Pbro. Gustavo E. PODESTÁ


Adviento


1976. Ciclo B

4º Domingo de Cuaresma

Lectura del santo Evangelio según san Juan 3, 14-21
De la misma manera que Moisés levantó en alto la serpiente en el desierto, también es necesario que el Hijo del hombre sea levantado en alto, para que todos los que creen en él tengan Vida eterna. Sí, Dios amó tanto al mundo, que entregó a su Hijo único para que todo el que cree en él no muera, sino que tenga Vida eterna. Porque Dios no envió a su Hijo para juzgar al mundo, sino para que el mundo se salve por él. El que cree en él, no es condenado; el que no cree, ya está condenado, porque no ha creído en el nombre del Hijo único de Dios. En esto consiste el juicio: la luz vino al mundo, y los hombres prefirieron las tinieblas a la luz, porque sus obras eran malas. Todo el que obra mal odia la luz y no se acerca a ella, por temor de que sus obras sean descubiertas. En cambio, el que obra conforme a la verdad se acerca a la luz, para que se ponga de manifiesto que sus obras han sido hechas en Dios".

SERMÓN

Luz y tinieblas; amanecer y crepúsculo; visión y ceguera; sabiduría e ignorancia. ¿Quién no elegirá la luz, el amanecer, la visión, la sabiduría? Y, sin embargo, dice el Evangelio: “los hombres prefirieron las tinieblas a la luz”.

Pero ¿acaso es esto tan extraño? Claro, nuestras primeras asociaciones ante la palabra ‘tinieblas’ es la de los oscuros miedos de nuestra niñez que poblaban de ‘cucos’ y amenazas desconocidas nuestros dormitorios cuando se apagaba la luz. Las horas en que, en las películas de terror, sale Drácula de su féretro y apenas alcanza la luna a iluminar levemente sus colmillos afilados. Las horas en que cualquier ruido se transforma en pisadas de fantasmas, de enemigos, de aleteantes espíritus.
¿A quién le va a gustar volver tarde, solo, a su casa, en los barrios de faroles mortecinos o apagados; quedarse sin nafta en la ruta a medianoche; sufrir inoportuno corte de luz?
¿Quién será tan tonto de preferir las tinieblas a la luz, al sol cálido y luminoso sobre la playa y el mar, a las vacaciones pintarrajeadas de arcoíris en las montañas, a flores y mariposas iluminadas transmitiendo serenidad y color?
Sí. ¿Cómo es que ‘prefirieron las tinieblas a la luz’?
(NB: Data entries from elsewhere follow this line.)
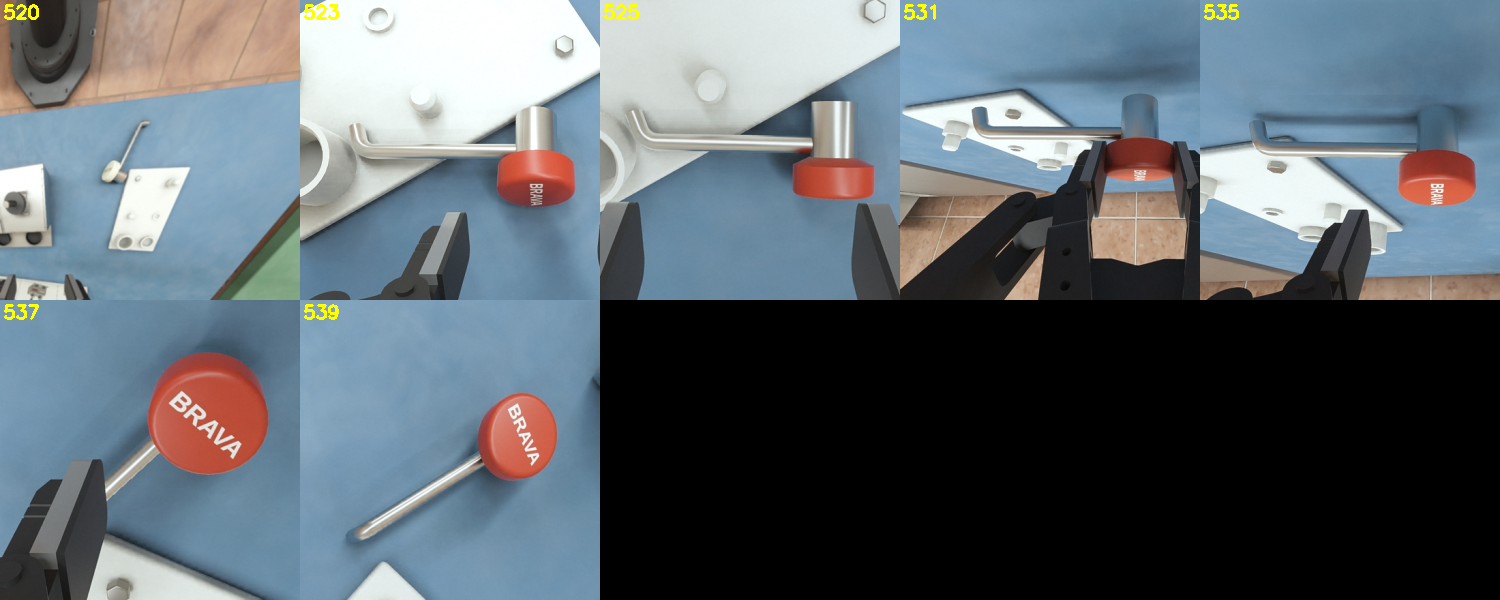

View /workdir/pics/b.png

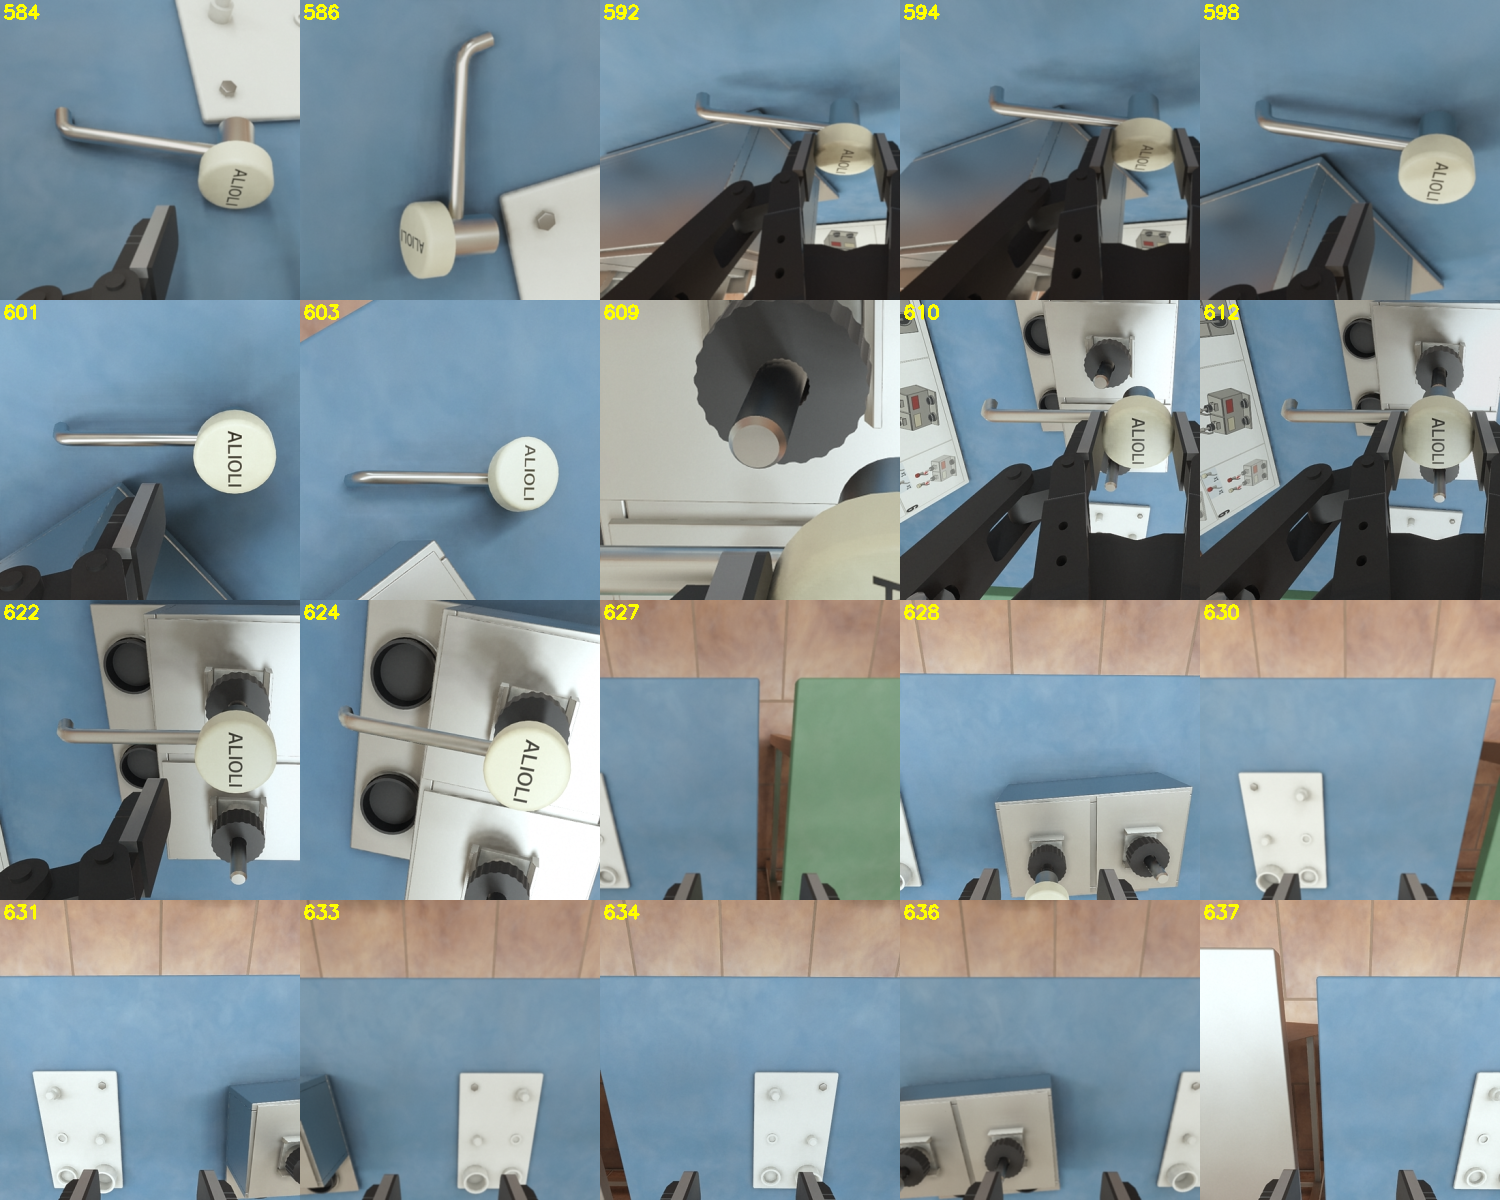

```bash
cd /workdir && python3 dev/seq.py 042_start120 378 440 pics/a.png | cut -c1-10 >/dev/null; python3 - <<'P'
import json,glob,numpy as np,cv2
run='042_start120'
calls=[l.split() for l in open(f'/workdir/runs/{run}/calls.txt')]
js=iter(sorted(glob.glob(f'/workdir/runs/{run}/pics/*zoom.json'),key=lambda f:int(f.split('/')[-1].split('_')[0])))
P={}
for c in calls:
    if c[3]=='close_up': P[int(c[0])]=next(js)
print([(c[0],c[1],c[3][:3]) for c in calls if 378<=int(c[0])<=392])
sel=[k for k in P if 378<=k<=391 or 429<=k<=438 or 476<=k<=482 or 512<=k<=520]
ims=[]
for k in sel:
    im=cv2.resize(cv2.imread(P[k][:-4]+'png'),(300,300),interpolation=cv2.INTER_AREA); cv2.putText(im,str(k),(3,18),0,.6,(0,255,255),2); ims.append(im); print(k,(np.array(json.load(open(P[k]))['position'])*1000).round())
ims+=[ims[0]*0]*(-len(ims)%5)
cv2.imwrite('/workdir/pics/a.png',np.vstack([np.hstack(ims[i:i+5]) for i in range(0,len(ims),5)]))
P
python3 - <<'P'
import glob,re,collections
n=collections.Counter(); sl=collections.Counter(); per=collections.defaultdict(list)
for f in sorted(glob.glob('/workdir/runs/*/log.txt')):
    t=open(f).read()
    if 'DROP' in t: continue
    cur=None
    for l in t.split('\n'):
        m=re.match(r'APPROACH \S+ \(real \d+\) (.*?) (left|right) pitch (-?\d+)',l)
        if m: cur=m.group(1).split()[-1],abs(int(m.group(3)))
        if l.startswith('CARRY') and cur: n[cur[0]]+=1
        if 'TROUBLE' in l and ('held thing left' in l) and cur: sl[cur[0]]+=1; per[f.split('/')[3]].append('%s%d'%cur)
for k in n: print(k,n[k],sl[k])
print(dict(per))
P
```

Y es que, quizá, las cosas no sean tan simples y no siempre la luz se da del brazo con la alegría; y la oscuridad con la tristeza y el miedo. Porque, al fin y a la postre, la luz no hace sino iluminar la realidad; y la realidad –todos lo sabemos‑ está formada de cosas buenas y malas, bellas y horribles, atractivas y repugnantes.
Y ¿qué será mejor, frente a lo horrendo: la luz o la obscuridad? ¿No cerramos espontáneamente los ojos frente a lo que nos asusta o nos asquea?
Y ¿qué adolescente no ha gozado profundamente alguna vez los instantes de oscuridad previos al sueño, en que la fantasía, sin la traba prosaica de la realidad, podía dar rienda suelta a sus imaginaciones? ¿Quién no ha sido, entonces, en lo oscuro de su dormitorio, iluminado por sus deseos e ilusiones, el héroe que salvaba a la chica de sus sueños de los peligros más enormes? ¿O el que, en la realidad injustamente retado por sus padres, o despreciado, cargado, impotentemente, por sus compañeros o por el más fuerte de la clase, en sus fantasías se escapaba de casa y se hacía famoso lejos de su hogar o, de un día para otro, volvía al colegio y con una mano como la del hombre nuclear ponía en vereda a todos los compadritos de su división, sobre todo al grandote. ¿Quién no prefería esos sueños, en la oscuridad, que la realidad de sus limitaciones frustrantes a la luz del despertar?

Nunca olvidaré en Génova, en el puerto, las mujeres públicas que, bajo las recovas, solicitaban a los que bajaban de los barcos. Y, allí, ‑el peor lugar de la ciudad porque al final de su carrera‑ ofreciendo su triste mercancía desde los rincones más oscuros, desde las sombras más densas, evitando cuidadosamente cualquier luz que pudiera iluminar sus caras ajadas, entristecidas, infinitamente viejas, pintadas como máscaras.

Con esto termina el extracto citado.